Droit au blasphème et sur-indignation
Quelques manifestants du défilé
contre l’islamophobie portaient un autocollant associant croissant et étoile
jaune. Blasphème, se sont empressés de clamer nombre de celles et ceux dénonçant
que les musulmans surjouent la victimisation…
Je réagis de manière un peu plus
développée à ce qui m’a valu des commentaires critiques (et non vindicatifs). Je
venais de prendre connaissance d’un texte vibrant d’indignation au sujet du
fameux autocollant que de rares manifestant·e·s arboraient lors de la
manifestation contre l’islamophobie. Texte intitulé « La bête immonde au
service de l’islamisme cool : abject, innommable, impensable ! ».
Peu au fait des tenants et aboutissants (origine de l’autocollant juxtaposant
croissant et étoile, nombre de personnes l’affichant, analyse sémiologique…),
je me suis contenté de consigner : « ne rien exagérer, ne rien surinterpréter. ». Je maintiens, et cela ne vaut pas que pour ce dont il est ici question. L’époque
tourne à la prédominance de l’invective et de la surenchère à tout propos.
Je peux comprendre que, après la
propagande négationniste un temps répandue en France (et toujours plus ou moins
en vigueur dans le monde musulman sans réaction des autorités, enfin, que je
sache…), voir des musulman·e·s utiliser un tel symbole, l’étoile jaune (qu’elle
soit à x ou y branches ne change pas grand’ chose), hérisse nombre de consciences.

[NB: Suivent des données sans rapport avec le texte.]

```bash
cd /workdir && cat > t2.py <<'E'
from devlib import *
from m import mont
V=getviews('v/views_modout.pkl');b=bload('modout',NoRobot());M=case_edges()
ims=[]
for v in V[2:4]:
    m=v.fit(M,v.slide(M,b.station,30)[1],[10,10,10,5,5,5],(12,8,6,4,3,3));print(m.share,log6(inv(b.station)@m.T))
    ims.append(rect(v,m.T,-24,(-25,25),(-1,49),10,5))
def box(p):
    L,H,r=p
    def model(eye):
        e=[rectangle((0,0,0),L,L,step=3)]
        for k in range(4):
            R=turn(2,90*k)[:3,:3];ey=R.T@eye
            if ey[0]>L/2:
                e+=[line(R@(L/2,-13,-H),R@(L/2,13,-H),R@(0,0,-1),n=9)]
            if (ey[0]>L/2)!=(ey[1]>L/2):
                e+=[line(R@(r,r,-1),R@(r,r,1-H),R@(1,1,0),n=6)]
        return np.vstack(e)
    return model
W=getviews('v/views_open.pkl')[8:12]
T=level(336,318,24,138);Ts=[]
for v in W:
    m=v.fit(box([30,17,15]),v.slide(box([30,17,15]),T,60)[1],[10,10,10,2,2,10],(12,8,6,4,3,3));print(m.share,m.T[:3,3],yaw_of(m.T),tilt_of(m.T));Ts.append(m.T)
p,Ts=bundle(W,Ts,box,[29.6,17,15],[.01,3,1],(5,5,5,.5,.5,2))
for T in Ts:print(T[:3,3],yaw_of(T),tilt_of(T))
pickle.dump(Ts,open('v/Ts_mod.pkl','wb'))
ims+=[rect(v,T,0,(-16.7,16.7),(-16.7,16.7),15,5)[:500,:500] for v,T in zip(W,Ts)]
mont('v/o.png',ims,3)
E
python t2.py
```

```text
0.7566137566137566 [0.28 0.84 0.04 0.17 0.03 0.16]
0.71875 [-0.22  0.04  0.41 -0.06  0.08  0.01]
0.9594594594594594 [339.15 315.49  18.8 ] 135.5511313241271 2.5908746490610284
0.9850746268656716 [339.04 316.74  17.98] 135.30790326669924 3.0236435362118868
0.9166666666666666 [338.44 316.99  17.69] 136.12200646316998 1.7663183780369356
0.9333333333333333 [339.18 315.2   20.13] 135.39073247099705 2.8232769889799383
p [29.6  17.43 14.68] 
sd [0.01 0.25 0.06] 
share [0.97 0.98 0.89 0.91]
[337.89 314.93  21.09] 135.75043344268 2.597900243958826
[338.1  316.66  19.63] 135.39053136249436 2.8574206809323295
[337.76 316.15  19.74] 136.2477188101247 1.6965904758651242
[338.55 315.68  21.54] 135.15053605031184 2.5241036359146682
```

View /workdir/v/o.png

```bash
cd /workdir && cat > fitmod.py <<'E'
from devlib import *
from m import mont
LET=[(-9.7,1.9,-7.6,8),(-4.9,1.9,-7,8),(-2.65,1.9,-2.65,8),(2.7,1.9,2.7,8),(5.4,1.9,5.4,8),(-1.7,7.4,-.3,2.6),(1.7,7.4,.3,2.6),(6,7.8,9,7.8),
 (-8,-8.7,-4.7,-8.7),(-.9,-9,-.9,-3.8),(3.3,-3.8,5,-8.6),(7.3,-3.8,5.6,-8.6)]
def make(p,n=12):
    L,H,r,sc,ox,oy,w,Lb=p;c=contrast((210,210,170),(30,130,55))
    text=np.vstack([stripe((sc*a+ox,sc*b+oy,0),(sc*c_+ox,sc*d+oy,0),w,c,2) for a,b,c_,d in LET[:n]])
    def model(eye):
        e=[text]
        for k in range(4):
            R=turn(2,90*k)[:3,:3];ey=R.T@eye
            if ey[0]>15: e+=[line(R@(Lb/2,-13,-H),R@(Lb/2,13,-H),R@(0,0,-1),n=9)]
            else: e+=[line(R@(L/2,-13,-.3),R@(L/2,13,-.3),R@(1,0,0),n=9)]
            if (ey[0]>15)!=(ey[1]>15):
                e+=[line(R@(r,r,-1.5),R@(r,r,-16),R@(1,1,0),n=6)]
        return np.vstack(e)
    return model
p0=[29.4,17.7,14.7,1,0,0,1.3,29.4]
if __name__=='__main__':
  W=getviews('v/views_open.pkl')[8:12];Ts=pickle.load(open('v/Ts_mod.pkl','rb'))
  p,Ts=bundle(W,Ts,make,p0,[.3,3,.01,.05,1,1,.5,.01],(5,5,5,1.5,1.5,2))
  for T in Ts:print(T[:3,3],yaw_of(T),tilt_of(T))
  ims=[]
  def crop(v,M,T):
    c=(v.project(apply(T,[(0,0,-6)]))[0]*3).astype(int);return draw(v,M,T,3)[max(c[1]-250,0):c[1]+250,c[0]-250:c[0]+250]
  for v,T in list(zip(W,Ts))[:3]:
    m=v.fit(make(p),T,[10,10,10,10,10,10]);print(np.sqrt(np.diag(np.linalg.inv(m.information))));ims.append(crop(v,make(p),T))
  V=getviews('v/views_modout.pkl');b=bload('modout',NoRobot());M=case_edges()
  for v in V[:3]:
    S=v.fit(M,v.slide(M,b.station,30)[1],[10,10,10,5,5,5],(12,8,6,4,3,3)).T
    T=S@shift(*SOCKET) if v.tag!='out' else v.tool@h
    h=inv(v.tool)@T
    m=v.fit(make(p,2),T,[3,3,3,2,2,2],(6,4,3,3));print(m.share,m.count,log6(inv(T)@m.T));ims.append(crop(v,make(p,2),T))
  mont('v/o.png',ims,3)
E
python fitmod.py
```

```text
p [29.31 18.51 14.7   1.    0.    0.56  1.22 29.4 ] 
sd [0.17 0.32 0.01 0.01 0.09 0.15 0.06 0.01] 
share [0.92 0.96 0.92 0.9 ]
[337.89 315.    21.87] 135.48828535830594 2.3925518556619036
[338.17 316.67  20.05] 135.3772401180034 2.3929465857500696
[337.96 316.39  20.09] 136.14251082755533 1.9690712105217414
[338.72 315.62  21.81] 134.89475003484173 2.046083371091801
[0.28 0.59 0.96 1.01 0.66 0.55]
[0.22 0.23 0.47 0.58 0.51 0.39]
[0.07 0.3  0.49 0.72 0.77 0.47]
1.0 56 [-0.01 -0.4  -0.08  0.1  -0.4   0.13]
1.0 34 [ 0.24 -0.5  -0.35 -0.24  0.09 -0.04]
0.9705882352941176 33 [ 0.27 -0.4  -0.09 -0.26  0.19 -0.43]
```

Mais question détournement, en
faire un symbole sournois de l’antisémitisme dépasse la mesure. La plupart des locuteurs
de langues sémitiques sont des sémites (encore que, d’un point de vue
anthropologique, Juifs et autres se sont tellement mélangés depuis plus de deux
millénaires…). On pourrait donc aussi interpréter cet autocollant comme la
revendication d’une appartenance au groupe sémite. D’une proximité excluant l’agressivité,
comme le renforce la présence, sur les photos les plus répandues, de la sénatrice
Esther Benbassa, séfarade levantine. Tolérée par qui l’entoure, y compris pour
ses convictions d’athée.
Dans un texte précédent (« Islamoréification :
la marche pour le droit au blasphème »), je saluai le cran de cette
jeune femme, sans doute issue de l’immigration, comme on dit, qui, copiant le
mode d’action des Femen (mais ne se rattachant pas à elles), put brandir un
panonceau soutenant « le droit au blasphème ». Serait-ce aussi
une manifestation du communautarisme athée « qui vient » (s’ébauche),
du fait de la montée des communautarismes ethnoreligieux, et se
renforce ?
Ne pas surinterpréter…
Religiophobe, je suis donc
islamophobe, ne craignant pas les (des, certes) musulmans (je redoute les radicalisés), mais l’islam et d’autres
croyances, pour ce qu’elles peuvent porter en germe.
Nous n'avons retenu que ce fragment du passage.